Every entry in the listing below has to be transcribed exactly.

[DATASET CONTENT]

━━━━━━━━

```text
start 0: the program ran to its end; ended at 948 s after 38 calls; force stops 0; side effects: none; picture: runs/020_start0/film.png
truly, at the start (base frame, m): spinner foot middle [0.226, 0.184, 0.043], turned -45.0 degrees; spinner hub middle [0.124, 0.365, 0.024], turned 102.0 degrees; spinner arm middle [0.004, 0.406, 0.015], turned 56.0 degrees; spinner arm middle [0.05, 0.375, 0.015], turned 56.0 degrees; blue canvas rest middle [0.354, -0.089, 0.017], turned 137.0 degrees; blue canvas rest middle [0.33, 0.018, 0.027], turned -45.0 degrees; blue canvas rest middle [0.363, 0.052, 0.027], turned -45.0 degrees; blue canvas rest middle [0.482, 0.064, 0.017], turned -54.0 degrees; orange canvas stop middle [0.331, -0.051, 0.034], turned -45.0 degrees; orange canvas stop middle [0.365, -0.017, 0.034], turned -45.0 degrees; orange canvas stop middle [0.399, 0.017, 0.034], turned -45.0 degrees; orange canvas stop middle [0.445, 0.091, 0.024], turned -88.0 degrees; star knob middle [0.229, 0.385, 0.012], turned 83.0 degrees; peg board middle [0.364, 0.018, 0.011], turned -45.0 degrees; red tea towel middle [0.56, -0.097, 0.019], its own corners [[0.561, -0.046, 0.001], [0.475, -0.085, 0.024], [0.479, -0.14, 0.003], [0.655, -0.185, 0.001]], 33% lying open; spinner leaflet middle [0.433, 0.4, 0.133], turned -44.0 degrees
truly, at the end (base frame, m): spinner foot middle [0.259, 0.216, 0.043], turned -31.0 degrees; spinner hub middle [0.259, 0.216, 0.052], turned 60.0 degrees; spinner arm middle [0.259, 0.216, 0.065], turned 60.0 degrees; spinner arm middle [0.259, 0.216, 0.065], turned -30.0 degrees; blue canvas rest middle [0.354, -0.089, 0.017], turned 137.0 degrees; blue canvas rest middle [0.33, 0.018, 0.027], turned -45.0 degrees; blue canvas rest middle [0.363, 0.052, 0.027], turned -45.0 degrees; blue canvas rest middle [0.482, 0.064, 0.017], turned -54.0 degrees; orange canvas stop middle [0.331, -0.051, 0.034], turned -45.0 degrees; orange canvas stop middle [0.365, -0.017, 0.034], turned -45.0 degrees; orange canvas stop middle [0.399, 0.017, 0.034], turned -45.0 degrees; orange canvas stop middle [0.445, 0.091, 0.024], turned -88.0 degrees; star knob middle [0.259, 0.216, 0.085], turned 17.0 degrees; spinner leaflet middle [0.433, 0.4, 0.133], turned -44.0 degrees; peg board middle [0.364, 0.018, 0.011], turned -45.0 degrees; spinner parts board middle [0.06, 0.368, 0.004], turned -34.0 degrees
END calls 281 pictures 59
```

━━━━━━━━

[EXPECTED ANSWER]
```text
start 0: the program ran to its end; ended at 948 s after 38 calls; force stops 0; side effects: none; picture: runs/020_start0/film.png
truly, at the start (base frame, m): spinner foot middle [0.226, 0.184, 0.043], turned -45.0 degrees; spinner hub middle [0.124, 0.365, 0.024], turned 102.0 degrees; spinner arm middle [0.004, 0.406, 0.015], turned 56.0 degrees; spinner arm middle [0.05, 0.375, 0.015], turned 56.0 degrees; blue canvas rest middle [0.354, -0.089, 0.017], turned 137.0 degrees; blue canvas rest middle [0.33, 0.018, 0.027], turned -45.0 degrees; blue canvas rest middle [0.363, 0.052, 0.027], turned -45.0 degrees; blue canvas rest middle [0.482, 0.064, 0.017], turned -54.0 degrees; orange canvas stop middle [0.331, -0.051, 0.034], turned -45.0 degrees; orange canvas stop middle [0.365, -0.017, 0.034], turned -45.0 degrees; orange canvas stop middle [0.399, 0.017, 0.034], turned -45.0 degrees; orange canvas stop middle [0.445, 0.091, 0.024], turned -88.0 degrees; star knob middle [0.229, 0.385, 0.012], turned 83.0 degrees; peg board middle [0.364, 0.018, 0.011], turned -45.0 degrees; red tea towel middle [0.56, -0.097, 0.019], its own corners [[0.561, -0.046, 0.001], [0.475, -0.085, 0.024], [0.479, -0.14, 0.003], [0.655, -0.185, 0.001]], 33% lying open; spinner leaflet middle [0.433, 0.4, 0.133], turned -44.0 degrees
truly, at the end (base frame, m): spinner foot middle [0.259, 0.216, 0.043], turned -31.0 degrees; spinner hub middle [0.259, 0.216, 0.052], turned 60.0 degrees; spinner arm middle [0.259, 0.216, 0.065], turned 60.0 degrees; spinner arm middle [0.259, 0.216, 0.065], turned -30.0 degrees; blue canvas rest middle [0.354, -0.089, 0.017], turned 137.0 degrees; blue canvas rest middle [0.33, 0.018, 0.027], turned -45.0 degrees; blue canvas rest middle [0.363, 0.052, 0.027], turned -45.0 degrees; blue canvas rest middle [0.482, 0.064, 0.017], turned -54.0 degrees; orange canvas stop middle [0.331, -0.051, 0.034], turned -45.0 degrees; orange canvas stop middle [0.365, -0.017, 0.034], turned -45.0 degrees; orange canvas stop middle [0.399, 0.017, 0.034], turned -45.0 degrees; orange canvas stop middle [0.445, 0.091, 0.024], turned -88.0 degrees; star knob middle [0.259, 0.216, 0.085], turned 17.0 degrees; spinner leaflet middle [0.433, 0.4, 0.133], turned -44.0 degrees; peg board middle [0.364, 0.018, 0.011], turned -45.0 degrees; spinner parts board middle [0.06, 0.368, 0.004], turned -34.0 degrees
END calls 281 pictures 59
```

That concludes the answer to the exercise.